Tragedi bom atom Hiroshima pada 6 Agustus 1945, pukul 08.15, meninggalkan duka mendalam bagi seluruh dunia. Di tengah reruntuhan dan kematian, tersembunyi sebuah fakta yang sering terlupakan: banyak korban adalah warga Korea. Saat itu, Korea berada di bawah penjajahan Jepang selama 35 tahun, memaksa sekitar 140.000 warga Korea tinggal di Hiroshima, baik sebagai pekerja paksa maupun untuk bertahan hidup.
Lee Jung-soon, seorang nenek berusia 88 tahun, adalah salah satu saksi bisu kengerian tersebut. Ia mengingat bagaimana ayahnya panik menyuruh mereka mengungsi, jalanan dipenuhi mayat, dan dirinya hanya bisa menangis. Ledakan dahsyat itu meluluhlantakkan kota, menewaskan puluhan ribu orang seketika, dan lebih banyak lagi meninggal akibat radiasi, luka bakar, dan dehidrasi dalam beberapa bulan berikutnya.
"Bom atom… itu adalah senjata yang sangat mengerikan," ujarnya dengan nada pilu.
Kisah pilu ini juga dialami oleh Shim Jin-tae, seorang penyintas berusia 83 tahun yang kini tinggal di Hapcheon, Korea Selatan, sebuah daerah yang dijuluki "Hiroshima-nya Korea" karena menjadi rumah bagi banyak penyintas bom atom. Shim merasa terlupakan dan tidak diakui.
"Tidak ada yang mau bertanggung jawab," keluhnya. "Baik negara yang menjatuhkan bom, maupun negara yang gagal melindungi kami. Amerika tidak pernah meminta maaf. Jepang pura-pura tidak tahu. Korea pun sama saja. Mereka hanya saling menyalahkan, dan kami dibiarkan sendirian."
Bagi Lee, dampak ledakan itu masih terasa hingga kini. Ia menderita kanker kulit, penyakit Parkinson, dan angina. Lebih menyayat hati lagi, putranya, Ho-chang, juga didiagnosis gagal ginjal, yang ia yakini sebagai akibat paparan radiasi ibunya.
Ironisnya, para penyintas Korea ini justru mengalami diskriminasi dan stigma di kampung halaman mereka sendiri.
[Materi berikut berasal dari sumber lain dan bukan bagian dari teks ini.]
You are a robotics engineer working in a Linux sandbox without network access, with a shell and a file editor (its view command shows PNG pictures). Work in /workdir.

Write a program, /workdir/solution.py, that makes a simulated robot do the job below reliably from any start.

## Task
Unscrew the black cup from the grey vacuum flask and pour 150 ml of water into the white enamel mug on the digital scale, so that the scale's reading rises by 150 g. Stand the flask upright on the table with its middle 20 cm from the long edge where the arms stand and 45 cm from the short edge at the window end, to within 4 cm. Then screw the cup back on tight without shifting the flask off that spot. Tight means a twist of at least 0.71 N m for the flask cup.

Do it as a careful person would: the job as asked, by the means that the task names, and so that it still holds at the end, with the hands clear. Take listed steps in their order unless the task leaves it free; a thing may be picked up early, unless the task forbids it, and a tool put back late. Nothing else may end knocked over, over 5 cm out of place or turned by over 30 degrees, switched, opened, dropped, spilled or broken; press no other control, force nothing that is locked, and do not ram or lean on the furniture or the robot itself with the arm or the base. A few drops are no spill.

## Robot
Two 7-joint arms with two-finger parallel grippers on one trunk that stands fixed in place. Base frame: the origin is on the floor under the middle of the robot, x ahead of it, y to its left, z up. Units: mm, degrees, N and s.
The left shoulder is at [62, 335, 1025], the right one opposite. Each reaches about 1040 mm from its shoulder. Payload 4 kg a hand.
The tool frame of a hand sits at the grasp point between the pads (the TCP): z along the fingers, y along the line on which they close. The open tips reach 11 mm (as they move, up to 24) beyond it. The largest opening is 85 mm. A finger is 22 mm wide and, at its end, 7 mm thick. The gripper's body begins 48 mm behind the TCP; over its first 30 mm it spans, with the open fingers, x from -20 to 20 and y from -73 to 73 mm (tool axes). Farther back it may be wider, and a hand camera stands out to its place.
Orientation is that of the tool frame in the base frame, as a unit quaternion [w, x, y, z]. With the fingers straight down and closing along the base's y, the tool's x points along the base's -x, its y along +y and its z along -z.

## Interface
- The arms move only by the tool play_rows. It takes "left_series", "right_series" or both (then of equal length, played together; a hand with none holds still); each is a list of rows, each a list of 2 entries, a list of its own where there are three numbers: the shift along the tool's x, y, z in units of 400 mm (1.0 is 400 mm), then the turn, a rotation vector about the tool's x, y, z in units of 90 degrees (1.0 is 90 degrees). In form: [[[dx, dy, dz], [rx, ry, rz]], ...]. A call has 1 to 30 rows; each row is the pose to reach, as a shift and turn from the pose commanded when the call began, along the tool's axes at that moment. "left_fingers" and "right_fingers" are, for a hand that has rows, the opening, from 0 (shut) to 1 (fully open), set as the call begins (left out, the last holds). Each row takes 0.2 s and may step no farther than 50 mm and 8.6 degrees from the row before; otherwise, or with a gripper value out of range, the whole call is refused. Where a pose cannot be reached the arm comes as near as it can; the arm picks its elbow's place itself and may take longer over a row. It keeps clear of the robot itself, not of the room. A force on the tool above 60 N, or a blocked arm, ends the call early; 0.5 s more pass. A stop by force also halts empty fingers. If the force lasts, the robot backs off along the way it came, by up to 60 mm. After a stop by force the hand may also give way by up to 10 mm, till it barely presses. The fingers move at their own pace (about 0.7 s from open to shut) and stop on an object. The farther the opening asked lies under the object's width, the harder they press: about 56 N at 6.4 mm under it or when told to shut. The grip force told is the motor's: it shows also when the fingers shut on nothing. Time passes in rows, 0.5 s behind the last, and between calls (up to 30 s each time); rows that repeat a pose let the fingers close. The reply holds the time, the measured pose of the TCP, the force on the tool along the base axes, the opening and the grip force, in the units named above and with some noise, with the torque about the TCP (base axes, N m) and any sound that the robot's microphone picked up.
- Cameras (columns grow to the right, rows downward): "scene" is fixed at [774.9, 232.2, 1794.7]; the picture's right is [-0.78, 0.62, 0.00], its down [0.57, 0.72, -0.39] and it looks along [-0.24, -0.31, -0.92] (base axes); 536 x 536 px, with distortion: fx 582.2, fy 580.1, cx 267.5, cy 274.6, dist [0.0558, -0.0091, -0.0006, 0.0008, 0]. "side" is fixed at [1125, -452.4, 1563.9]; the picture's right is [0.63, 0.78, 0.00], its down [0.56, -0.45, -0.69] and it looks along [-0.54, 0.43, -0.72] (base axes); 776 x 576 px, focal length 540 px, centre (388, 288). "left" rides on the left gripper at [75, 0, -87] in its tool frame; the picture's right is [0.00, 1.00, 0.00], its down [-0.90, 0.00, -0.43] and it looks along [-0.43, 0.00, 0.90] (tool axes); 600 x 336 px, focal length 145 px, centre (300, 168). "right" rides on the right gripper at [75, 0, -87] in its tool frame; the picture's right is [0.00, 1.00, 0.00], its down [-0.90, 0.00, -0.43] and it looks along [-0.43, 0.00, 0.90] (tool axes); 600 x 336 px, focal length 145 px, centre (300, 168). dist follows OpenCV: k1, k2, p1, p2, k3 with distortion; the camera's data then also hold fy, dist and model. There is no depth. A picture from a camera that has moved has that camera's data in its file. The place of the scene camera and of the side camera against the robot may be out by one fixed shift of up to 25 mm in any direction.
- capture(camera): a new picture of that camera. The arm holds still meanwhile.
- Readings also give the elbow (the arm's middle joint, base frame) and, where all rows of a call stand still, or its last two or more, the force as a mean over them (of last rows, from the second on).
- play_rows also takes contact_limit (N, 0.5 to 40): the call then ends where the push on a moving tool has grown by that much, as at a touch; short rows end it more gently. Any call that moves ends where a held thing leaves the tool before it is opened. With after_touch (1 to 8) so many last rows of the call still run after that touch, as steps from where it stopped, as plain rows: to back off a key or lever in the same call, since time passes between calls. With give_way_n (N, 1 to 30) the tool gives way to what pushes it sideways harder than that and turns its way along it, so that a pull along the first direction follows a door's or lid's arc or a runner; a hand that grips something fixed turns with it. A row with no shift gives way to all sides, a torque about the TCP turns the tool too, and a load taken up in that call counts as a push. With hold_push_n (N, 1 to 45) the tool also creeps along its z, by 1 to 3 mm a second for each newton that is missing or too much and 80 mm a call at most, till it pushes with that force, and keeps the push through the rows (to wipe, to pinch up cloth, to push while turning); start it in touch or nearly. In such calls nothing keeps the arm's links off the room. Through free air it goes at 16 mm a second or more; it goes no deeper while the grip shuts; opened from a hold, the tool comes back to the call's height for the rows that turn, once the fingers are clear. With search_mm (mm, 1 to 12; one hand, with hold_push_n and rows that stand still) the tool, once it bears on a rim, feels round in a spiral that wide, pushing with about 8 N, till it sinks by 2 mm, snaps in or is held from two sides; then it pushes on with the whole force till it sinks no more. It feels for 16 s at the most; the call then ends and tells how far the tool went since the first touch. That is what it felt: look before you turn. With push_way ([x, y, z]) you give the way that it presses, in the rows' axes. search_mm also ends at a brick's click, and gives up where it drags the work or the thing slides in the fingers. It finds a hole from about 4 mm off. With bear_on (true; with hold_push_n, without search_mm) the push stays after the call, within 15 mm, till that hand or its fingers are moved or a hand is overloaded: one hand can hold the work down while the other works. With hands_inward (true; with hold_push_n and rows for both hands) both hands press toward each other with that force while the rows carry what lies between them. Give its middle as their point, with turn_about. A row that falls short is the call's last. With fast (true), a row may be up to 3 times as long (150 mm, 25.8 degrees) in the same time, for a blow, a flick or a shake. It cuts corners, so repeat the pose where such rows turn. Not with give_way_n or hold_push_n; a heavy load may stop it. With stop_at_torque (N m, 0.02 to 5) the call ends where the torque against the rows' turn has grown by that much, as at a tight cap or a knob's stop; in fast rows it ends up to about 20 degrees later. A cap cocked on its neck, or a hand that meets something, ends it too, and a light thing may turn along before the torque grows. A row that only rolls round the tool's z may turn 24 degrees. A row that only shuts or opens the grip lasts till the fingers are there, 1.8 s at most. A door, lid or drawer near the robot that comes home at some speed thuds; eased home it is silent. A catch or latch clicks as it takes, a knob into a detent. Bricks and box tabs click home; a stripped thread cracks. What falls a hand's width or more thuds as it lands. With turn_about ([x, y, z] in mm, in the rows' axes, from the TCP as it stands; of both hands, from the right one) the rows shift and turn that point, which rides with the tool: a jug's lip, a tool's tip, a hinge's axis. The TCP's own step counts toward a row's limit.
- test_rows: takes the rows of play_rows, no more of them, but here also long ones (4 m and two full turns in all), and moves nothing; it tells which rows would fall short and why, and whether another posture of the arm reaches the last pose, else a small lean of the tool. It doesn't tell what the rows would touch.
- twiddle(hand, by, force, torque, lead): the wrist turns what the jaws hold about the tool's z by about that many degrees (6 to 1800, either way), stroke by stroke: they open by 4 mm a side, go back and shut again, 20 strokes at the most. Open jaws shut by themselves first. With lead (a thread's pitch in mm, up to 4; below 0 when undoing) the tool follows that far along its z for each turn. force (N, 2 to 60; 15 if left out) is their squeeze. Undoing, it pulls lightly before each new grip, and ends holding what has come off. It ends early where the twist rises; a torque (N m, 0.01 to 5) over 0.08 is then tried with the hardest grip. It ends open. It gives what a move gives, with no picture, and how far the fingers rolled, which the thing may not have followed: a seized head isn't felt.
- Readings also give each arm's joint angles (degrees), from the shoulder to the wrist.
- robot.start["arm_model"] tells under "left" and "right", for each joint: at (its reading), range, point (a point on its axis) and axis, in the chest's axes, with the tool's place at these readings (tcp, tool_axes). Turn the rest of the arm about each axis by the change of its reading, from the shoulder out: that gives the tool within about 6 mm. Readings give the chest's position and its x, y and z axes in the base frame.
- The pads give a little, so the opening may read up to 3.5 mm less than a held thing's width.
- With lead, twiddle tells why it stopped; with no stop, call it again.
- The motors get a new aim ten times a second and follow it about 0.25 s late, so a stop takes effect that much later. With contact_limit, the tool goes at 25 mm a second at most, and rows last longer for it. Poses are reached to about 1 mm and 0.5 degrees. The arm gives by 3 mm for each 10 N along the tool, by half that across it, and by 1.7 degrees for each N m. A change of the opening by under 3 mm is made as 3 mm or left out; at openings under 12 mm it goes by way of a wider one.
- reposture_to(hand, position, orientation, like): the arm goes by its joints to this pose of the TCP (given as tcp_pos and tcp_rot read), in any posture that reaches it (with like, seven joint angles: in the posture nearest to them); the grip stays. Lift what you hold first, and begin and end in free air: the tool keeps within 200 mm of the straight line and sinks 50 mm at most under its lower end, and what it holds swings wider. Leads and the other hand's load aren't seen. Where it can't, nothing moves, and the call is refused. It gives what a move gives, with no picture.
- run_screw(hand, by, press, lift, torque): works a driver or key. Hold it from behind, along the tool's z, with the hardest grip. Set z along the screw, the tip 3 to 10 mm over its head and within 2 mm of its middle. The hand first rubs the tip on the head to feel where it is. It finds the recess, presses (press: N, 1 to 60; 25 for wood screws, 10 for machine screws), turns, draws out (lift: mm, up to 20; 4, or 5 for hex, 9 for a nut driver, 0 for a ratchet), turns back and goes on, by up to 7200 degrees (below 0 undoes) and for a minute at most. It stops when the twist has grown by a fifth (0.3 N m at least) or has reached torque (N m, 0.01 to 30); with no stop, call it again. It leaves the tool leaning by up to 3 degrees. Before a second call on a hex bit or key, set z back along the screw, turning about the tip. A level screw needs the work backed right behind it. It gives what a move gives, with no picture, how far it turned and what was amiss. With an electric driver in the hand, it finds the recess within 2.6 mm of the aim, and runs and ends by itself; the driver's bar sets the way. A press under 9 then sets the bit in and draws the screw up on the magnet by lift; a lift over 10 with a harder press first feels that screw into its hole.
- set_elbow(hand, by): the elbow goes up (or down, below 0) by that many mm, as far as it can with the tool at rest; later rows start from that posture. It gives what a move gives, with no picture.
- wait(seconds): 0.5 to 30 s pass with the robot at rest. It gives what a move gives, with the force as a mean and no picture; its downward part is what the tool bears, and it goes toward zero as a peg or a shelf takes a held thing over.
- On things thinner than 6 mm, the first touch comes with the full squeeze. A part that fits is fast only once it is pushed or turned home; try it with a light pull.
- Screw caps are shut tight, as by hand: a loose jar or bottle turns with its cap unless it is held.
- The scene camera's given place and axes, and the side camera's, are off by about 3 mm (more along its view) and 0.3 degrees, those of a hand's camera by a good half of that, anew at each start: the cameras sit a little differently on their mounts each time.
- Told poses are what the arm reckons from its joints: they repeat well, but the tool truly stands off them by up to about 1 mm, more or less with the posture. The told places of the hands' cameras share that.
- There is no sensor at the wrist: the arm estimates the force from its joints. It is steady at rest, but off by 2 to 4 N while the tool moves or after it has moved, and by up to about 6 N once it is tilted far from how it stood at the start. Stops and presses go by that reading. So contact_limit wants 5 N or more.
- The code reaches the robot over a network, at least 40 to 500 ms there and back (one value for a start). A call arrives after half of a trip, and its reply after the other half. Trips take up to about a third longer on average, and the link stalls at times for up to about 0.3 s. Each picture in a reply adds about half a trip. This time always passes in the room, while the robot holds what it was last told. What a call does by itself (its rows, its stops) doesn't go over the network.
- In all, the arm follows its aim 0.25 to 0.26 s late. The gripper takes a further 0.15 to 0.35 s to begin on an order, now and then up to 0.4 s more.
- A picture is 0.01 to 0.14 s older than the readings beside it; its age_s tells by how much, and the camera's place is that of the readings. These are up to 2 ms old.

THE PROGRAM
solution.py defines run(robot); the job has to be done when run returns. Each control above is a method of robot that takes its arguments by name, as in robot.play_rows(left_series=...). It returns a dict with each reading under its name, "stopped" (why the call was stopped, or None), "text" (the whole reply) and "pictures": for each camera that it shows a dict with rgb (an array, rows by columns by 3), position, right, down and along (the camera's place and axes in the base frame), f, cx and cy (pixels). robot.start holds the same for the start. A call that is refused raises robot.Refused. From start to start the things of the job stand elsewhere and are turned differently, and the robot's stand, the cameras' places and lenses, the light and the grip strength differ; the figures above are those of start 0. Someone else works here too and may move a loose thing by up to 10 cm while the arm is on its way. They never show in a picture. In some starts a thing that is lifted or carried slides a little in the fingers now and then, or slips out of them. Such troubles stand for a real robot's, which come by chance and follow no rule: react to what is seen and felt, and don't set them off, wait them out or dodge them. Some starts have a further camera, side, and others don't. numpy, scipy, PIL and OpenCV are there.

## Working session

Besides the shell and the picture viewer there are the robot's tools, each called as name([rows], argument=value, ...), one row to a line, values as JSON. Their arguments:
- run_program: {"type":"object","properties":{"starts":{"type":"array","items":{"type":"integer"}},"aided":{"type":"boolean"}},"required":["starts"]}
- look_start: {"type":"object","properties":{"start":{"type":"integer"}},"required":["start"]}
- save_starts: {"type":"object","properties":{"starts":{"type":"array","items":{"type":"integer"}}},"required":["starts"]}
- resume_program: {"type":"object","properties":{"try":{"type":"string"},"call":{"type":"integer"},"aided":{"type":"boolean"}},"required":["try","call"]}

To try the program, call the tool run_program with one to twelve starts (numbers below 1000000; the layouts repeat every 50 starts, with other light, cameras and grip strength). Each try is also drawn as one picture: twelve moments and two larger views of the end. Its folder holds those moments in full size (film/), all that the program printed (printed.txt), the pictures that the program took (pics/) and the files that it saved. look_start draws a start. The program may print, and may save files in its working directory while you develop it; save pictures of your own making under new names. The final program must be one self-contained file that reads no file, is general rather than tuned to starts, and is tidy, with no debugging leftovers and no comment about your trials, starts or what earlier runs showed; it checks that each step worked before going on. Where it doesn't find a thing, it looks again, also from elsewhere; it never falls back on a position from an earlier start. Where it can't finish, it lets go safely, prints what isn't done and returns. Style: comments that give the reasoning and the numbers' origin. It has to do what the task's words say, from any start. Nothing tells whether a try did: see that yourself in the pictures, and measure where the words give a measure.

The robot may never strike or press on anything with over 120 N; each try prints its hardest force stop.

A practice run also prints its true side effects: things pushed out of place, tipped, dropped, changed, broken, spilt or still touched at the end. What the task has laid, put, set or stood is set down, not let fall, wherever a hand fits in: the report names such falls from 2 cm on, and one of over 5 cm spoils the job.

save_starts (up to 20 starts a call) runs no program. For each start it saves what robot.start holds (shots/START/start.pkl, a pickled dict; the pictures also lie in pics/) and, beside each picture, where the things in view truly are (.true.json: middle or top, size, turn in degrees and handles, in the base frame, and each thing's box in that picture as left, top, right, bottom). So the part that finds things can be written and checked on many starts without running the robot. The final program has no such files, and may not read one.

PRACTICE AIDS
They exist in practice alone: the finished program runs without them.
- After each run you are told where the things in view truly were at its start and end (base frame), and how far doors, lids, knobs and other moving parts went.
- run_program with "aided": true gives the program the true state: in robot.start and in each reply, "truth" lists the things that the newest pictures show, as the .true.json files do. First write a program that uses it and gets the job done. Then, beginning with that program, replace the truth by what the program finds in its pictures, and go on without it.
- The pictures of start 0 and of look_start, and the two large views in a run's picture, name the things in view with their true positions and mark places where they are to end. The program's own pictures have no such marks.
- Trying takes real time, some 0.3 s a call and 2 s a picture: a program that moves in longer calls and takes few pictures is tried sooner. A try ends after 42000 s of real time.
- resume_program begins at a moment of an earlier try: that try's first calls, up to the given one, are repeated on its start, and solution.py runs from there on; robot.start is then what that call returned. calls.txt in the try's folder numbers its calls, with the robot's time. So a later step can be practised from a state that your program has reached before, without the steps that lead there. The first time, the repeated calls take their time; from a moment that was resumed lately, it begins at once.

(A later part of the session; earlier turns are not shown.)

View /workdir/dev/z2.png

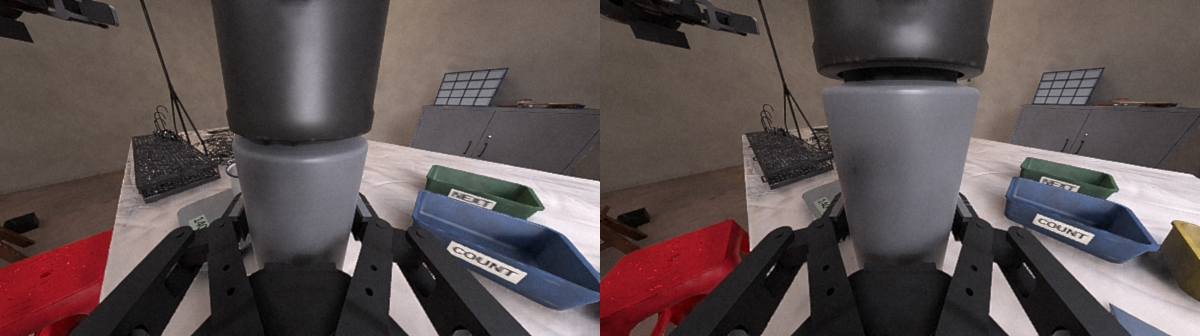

Mereka dianggap cacat atau terkutuk, dan menghadapi prasangka buruk.
"Di desa kami, beberapa orang memiliki punggung dan wajah yang sangat terluka hingga hanya mata mereka yang terlihat. Mereka ditolak untuk menikah dan dijauhi," kenang Lee.
Setelah pengeboman, warga Korea dipaksa membersihkan mayat dan puing-puing, terpapar radiasi lebih lanjut dengan akses terbatas ke layanan medis. Akibatnya, tingkat kematian di kalangan warga Korea mencapai 57,1%, jauh lebih tinggi dibandingkan dengan tingkat kematian keseluruhan.
Selama beberapa dekade, pemerintah Korea pun seolah mengabaikan penderitaan para korban bom Hiroshima. Baru pada tahun 2019, Kementerian Kesehatan dan Kesejahteraan Korea merilis laporan pencarian fakta pertamanya.
Han Jeong-sun, generasi kedua penyintas bom Hiroshima, menderita nekrosis avaskular di pinggulnya, dan putra pertamanya lahir dengan cerebral palsy. Ia merasa tidak adil bahwa pihak berwenang terus meminta bukti untuk mengakui dirinya dan putranya sebagai korban Hiroshima.
"Penyakit saya adalah buktinya. Cacat anak saya adalah buktinya. Rasa sakit ini diturunkan dari generasi ke generasi, dan itu terlihat," tegasnya.
Baru-baru ini, pada 12 Juli, para pejabat Hiroshima mengunjungi Hapcheon untuk pertama kalinya dan meletakkan bunga di sebuah monumen peringatan. Namun, Junko Ichiba, seorang aktivis perdamaian Jepang, menekankan bahwa "perdamaian tanpa permintaan maaf tidak ada artinya."
Bagi para penyintas seperti Shim, ini bukan hanya soal kompensasi, tapi tentang pengakuan.
"Ingatan lebih penting daripada kompensasi," katanya. "Tubuh kami mengingat apa yang kami alami. Jika kami lupa, itu akan terjadi lagi. Dan suatu hari, tidak akan ada orang yang tersisa untuk menceritakan kisah ini."